THE PROTOCOL:
(1) Plate cells at ~30% to 50%
confluency on 1 cm square Transwell-clear (Costar). Plate enough Transwells to perform flux experiments in triplicates. After
the cells reach confluency, allow another week for them to fully differentiate and polarize. Important: feed cells generously
after they reach confluency (see Epithelial Cells).
(2)
Prepare fresh apical and basal solutions on the day of flux experiments (see Recipes).
(3) Warm apical and basal solutions to 37 degree celsius in a small waterbath on your bench.
(4) Pour 300 mL basal solution in a 400 mL beaker, set the beaker on a
37 degree celsius heat block on your bench.

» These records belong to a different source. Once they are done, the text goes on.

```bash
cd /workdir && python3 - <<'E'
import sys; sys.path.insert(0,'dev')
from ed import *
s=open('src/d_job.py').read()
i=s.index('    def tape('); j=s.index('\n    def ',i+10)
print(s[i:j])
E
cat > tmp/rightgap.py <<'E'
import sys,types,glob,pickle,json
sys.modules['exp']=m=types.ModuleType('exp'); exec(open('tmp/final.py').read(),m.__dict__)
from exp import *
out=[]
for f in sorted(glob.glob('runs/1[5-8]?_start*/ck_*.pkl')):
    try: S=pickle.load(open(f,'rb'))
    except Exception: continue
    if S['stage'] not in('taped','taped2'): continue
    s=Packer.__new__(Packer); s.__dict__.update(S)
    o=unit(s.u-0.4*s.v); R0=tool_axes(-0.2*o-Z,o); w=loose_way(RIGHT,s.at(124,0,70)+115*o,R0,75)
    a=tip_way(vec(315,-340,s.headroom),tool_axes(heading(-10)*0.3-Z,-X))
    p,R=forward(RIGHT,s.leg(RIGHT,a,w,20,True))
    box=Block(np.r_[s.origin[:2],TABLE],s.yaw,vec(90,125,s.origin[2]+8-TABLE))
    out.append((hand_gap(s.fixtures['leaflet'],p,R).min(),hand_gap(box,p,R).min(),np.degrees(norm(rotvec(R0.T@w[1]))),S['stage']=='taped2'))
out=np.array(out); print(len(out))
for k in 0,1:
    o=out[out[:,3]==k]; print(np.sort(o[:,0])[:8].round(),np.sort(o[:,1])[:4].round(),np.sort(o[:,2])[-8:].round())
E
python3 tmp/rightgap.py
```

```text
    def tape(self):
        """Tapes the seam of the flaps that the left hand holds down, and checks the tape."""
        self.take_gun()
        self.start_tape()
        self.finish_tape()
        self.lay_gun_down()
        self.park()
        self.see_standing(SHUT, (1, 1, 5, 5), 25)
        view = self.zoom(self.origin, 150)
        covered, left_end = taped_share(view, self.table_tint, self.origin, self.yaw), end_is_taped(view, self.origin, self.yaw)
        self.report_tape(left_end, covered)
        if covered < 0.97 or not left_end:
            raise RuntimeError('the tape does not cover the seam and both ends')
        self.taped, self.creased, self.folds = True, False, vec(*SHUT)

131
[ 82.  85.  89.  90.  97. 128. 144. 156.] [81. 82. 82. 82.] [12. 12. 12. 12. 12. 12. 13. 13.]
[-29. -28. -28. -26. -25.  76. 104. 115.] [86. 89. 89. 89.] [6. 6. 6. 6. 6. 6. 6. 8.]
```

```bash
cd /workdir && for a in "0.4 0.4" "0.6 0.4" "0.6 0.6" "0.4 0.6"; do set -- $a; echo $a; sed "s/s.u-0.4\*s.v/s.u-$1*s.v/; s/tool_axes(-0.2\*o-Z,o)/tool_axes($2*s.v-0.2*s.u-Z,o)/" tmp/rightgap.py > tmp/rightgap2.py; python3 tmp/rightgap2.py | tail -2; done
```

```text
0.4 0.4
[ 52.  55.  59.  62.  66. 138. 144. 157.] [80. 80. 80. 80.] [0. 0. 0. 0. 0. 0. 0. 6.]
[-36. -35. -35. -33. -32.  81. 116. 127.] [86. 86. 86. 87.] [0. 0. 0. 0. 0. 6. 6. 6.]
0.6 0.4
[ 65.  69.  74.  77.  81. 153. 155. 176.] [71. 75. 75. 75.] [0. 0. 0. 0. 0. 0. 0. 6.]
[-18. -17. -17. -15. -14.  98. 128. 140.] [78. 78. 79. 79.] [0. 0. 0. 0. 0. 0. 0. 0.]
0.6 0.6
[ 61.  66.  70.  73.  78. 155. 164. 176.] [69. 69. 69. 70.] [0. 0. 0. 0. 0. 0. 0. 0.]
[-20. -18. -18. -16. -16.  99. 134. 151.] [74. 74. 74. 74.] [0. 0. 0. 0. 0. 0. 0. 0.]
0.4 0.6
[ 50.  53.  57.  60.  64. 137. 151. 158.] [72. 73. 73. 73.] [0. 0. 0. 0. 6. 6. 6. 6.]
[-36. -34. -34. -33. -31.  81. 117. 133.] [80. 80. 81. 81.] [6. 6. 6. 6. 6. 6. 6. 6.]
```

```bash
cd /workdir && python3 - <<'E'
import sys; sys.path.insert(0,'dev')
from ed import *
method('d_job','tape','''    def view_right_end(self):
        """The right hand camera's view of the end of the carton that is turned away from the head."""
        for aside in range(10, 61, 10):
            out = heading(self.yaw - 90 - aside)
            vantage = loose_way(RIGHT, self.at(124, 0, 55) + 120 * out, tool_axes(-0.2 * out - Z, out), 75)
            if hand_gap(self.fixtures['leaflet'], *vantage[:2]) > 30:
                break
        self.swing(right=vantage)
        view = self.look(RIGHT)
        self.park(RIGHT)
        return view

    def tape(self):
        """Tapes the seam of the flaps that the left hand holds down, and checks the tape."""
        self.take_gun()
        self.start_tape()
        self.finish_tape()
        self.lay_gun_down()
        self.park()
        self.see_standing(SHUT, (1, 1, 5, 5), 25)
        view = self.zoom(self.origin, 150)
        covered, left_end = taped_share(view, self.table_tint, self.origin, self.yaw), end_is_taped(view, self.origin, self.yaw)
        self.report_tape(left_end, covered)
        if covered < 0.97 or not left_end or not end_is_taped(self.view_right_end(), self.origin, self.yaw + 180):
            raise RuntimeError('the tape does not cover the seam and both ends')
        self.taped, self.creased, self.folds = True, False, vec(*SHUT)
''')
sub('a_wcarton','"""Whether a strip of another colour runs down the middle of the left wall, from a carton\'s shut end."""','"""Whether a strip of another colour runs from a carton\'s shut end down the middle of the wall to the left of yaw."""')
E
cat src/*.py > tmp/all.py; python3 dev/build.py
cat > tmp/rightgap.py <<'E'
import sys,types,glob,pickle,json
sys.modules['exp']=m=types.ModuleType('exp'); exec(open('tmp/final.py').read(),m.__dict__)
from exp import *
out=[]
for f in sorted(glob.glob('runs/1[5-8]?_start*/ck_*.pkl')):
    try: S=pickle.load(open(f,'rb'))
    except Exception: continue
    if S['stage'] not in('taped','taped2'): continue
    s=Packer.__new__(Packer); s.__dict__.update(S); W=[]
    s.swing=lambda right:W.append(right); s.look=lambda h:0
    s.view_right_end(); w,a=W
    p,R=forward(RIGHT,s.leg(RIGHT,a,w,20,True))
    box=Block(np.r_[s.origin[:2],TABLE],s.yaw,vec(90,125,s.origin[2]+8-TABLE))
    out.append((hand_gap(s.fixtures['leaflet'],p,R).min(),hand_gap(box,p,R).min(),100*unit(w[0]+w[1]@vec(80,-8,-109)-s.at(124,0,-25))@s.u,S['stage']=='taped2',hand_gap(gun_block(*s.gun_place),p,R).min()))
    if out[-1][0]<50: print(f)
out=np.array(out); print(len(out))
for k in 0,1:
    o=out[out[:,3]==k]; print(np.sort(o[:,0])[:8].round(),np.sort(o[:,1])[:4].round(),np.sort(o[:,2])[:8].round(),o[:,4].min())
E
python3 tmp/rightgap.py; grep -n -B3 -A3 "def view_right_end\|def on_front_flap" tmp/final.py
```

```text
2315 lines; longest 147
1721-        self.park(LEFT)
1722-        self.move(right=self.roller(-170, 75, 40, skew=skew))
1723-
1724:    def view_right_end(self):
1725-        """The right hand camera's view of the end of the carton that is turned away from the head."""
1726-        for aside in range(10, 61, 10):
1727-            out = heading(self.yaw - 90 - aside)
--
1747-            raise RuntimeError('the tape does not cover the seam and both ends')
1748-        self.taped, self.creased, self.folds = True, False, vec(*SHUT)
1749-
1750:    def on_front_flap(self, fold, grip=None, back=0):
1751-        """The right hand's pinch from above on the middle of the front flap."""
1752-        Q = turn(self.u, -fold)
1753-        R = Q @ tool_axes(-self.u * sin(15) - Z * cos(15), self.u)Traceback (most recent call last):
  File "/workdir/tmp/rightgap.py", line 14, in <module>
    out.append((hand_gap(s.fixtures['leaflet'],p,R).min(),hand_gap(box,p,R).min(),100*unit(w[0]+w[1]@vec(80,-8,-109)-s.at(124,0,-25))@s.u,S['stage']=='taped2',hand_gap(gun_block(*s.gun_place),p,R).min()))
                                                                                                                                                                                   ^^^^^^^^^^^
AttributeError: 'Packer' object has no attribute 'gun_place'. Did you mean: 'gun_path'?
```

(5) Pipet 2 mL basal solution
to each well of a 12-well plate, cover the plate with lid and put the plate on a 37 degree celsius heat block on your bench.
(6) Take cells from incubator and put the plate on a 37 degree
celsius heat block on your bench. Label Transwells (#1, #2, #3...).
(7) Take Transwell #1 from the cell culture plate, hold the cup over the beaker with the basal side slightly submerged
into the basal solution. Be sure to avoid dipping too deep or tilting the Transwell cup and NEVER let the basal solution get
into the apical well.
(8) With one hand holding
the Transwell cup, use the other hand to pipet 10 mL apical solution from the bottle that has been sitting in the 37 degree
waterbath on your bench.
(9) Gently and slowly
pipet the entire 10 mL apical solution onto the top edge of the inside wall of the Transwell cup. Allow the apical solution
to flow into the apical cup and dilute the media already in the cup. Let the overflow run into the beaker. Be sure to keep
the bottom of the Transwell cup in the basal solution at all time but NEVER let the basal solution to flow into the apical
well.
(10) Rinse the Transwell twice more with
10 mL apical solution.
(11) The Transwell cup should
have fluid up to its rim. Quickly remove Transwell from the beaker. Gently remove excess fluid from the outside of the Transwell
cup with a kimwipe. Be sure not to touch the bottom of the filter.
(12) Quickly remove 0.5 mL apical solution from the top of the Transwell cup. That should leave leaving ~ 0.5 mL
apical solution in the Transwell cup for the fllux experiment. Be sure not to tilt the cup to expose cells to air.
(13) Immediately put the Transwell cup into a well of the
12-well plate on the 37 degree celsius heat block on your bench.that has already warm basal solution in the wells.
(14) Mark down the START TIME for Transwell #1.
(15) Repeat procedure for Transwell #2, #3....
(16) After all Transwells are set up, place the 12-well plate
in a 37 degree celsius humidified incubator.
(17)
Allow flux for 2 hours [this is the length of flux time].
(18) At the end of two hours, take the 12-well plate out and put it on a 37 degree celsius heat block on your bench.
(19) Remove Transwell #1 from the well.
(20) Tilt the Transwell cup slightly to collect the entire apical solution
using a 1 mL pipetman. It is alright to expose cells to air since it is the end of experiment. Store the apical sample #1
in an eppendorf tube.
(21) Collect the rest of
apical samples #2, #3...
(22) Store the sample
overnight at 4 degree celsius or proceed to ION QUANTITATION ASSAYS.